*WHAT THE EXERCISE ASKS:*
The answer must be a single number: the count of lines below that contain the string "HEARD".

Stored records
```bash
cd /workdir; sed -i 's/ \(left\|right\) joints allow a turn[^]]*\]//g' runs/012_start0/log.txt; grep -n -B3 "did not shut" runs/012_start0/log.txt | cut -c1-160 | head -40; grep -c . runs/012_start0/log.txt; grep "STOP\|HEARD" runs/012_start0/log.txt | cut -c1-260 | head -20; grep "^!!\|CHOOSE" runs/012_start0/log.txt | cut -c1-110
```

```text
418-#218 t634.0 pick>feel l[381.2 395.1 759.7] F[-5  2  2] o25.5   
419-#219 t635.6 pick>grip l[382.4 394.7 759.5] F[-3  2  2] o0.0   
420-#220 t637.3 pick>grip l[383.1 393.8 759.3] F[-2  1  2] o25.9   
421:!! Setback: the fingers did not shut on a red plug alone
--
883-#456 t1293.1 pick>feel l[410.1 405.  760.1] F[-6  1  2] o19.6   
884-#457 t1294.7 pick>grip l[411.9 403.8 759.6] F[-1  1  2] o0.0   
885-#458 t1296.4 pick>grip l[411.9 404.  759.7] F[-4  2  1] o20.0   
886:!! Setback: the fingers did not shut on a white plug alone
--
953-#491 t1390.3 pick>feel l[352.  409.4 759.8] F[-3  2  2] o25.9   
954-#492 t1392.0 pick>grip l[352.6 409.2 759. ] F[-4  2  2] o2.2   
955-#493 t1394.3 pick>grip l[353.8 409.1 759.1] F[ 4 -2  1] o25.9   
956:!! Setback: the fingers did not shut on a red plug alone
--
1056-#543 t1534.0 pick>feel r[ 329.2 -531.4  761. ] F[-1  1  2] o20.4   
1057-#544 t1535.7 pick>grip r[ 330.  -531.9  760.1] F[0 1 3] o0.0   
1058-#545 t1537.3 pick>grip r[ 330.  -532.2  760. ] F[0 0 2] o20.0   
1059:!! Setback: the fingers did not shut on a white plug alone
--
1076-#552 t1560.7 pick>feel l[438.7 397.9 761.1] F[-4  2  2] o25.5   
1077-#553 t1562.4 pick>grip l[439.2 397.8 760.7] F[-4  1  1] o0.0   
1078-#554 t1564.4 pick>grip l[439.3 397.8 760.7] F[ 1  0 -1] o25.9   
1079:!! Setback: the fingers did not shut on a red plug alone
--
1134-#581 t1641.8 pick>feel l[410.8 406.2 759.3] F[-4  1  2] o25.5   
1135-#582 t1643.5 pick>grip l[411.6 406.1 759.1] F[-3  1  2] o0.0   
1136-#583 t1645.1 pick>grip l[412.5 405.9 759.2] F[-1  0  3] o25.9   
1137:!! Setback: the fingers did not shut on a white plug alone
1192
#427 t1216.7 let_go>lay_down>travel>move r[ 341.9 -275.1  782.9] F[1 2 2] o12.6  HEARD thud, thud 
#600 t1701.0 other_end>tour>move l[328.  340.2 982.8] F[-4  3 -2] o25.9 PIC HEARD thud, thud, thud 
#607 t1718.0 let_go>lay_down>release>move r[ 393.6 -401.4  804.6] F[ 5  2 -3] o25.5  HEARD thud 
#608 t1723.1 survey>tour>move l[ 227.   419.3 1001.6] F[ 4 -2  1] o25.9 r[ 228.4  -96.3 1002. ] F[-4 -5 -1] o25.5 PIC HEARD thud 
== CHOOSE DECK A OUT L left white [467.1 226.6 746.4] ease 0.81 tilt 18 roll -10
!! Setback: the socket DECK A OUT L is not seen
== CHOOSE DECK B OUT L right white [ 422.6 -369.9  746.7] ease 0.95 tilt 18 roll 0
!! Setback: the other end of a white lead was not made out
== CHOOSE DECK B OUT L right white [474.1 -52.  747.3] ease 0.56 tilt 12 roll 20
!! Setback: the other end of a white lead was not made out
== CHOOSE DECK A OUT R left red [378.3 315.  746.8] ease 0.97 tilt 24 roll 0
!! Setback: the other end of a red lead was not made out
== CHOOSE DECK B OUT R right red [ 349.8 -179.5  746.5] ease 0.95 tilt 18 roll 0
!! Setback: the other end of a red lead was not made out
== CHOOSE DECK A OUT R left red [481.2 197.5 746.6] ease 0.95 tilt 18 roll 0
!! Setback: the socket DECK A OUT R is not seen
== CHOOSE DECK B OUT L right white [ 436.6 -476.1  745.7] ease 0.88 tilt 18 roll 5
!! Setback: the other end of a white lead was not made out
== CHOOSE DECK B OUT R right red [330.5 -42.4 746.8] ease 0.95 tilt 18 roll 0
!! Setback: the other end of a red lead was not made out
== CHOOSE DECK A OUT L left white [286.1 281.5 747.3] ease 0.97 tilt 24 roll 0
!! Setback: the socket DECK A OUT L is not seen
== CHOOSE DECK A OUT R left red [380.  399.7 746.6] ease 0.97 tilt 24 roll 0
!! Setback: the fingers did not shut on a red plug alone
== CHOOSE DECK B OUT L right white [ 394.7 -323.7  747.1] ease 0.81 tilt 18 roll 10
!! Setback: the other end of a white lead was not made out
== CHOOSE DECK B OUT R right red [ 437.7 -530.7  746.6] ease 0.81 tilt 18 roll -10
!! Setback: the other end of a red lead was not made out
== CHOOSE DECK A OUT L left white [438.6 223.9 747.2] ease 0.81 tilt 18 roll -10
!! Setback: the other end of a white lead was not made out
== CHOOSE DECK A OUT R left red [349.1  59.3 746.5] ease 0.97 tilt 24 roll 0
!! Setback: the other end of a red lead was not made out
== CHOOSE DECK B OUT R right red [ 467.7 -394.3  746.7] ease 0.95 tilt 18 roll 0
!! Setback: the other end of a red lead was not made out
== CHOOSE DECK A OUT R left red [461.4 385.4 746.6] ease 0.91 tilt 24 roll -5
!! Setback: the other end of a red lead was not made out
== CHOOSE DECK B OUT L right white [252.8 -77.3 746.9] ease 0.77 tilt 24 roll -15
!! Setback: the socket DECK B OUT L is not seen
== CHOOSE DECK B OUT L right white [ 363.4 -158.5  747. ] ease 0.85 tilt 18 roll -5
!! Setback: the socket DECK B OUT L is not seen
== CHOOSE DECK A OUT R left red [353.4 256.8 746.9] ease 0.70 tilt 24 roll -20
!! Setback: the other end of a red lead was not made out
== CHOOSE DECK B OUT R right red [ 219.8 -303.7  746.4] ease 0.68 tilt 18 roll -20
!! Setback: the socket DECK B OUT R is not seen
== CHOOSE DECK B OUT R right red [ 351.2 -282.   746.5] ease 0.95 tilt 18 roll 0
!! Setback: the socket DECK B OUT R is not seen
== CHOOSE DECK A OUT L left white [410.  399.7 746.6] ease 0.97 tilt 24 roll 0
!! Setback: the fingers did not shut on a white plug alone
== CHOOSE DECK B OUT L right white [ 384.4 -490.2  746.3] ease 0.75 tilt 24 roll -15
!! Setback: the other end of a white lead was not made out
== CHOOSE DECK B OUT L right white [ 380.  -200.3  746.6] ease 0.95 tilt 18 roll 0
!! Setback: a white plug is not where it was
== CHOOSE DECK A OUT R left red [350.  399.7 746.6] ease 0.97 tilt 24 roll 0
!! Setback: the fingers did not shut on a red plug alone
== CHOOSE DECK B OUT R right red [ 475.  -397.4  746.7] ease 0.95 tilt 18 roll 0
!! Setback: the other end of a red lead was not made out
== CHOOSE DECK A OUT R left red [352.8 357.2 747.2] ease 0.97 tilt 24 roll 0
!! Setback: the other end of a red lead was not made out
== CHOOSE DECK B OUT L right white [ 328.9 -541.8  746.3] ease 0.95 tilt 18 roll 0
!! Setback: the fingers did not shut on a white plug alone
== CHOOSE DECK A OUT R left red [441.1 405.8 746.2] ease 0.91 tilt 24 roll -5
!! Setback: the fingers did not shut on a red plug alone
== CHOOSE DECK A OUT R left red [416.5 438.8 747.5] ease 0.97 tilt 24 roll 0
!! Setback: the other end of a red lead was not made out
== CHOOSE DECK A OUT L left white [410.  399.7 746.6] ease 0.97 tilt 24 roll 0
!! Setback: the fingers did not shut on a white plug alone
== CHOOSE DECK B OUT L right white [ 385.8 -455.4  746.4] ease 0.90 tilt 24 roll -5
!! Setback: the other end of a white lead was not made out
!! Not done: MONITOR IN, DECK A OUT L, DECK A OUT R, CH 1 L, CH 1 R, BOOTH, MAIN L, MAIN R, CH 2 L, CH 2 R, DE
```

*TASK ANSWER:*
5